{ REVIEWS of THE UMBRELLA COUNTRY }

Philippine Daily Inquirer Magazine

"Weather Dark and Clear"

Foreign novels about the Philippines often serve up surreal landscapes of magical realism or maps of journalistic observation. But Bino A. Realuyo’s first novel “The Umbrella Country” is gracefully complex, achingly real story of love amid poverty and dreams amid squalor, none of it romantic. While other novels evoke an exotic wonderland, “The Umbrella Country” is a walk down an unpaved eskinita—without rubber sandals.

The ironic action in “The Umbrella Country” all takes place up and down a single unnamed street.
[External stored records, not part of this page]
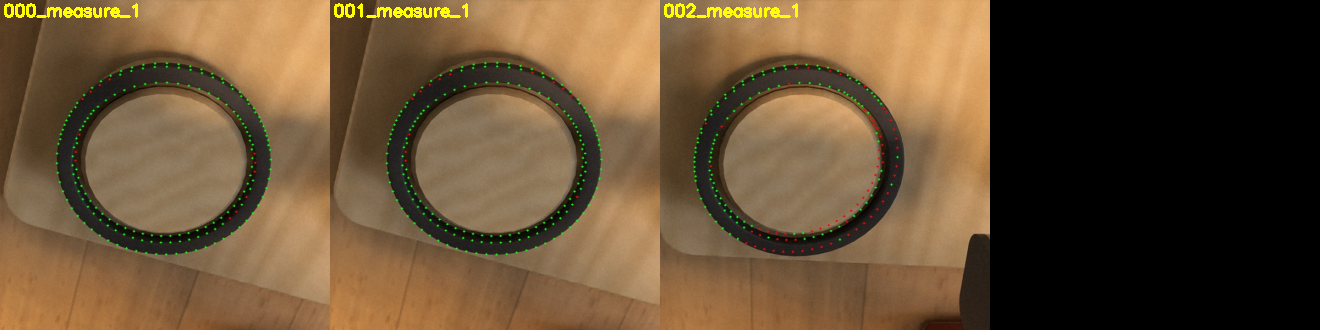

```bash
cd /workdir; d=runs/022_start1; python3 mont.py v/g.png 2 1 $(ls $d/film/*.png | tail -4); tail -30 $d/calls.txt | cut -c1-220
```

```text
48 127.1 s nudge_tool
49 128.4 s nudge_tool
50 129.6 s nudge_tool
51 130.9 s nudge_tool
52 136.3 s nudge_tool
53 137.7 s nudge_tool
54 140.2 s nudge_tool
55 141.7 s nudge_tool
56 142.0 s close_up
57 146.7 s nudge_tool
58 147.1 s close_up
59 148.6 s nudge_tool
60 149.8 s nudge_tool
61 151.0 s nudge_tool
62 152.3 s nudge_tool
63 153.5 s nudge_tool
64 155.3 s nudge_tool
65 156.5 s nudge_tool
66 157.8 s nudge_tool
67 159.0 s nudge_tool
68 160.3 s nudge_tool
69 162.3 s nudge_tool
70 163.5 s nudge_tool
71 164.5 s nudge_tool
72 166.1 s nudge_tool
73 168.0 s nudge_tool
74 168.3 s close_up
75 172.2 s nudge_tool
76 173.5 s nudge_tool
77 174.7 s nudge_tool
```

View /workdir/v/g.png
The novel tells the story of two brothers, Pipo and the younger Gringo, as they grow up in an impoverished household with a silenty suffering mother named Estrella and a jobless, violent father named Daddy Groovie, whose only dream in life is to join his sister Dolores in the United States.

Set in the Martial Law years, it is a grimly haunting story of life between the tortured walks of their house, as seen through the eyes of the impressionable, observant Gringo. The chapters are peppered with old wives’tales, Tagalog, as Realuyo writes, “the smell of these streets.”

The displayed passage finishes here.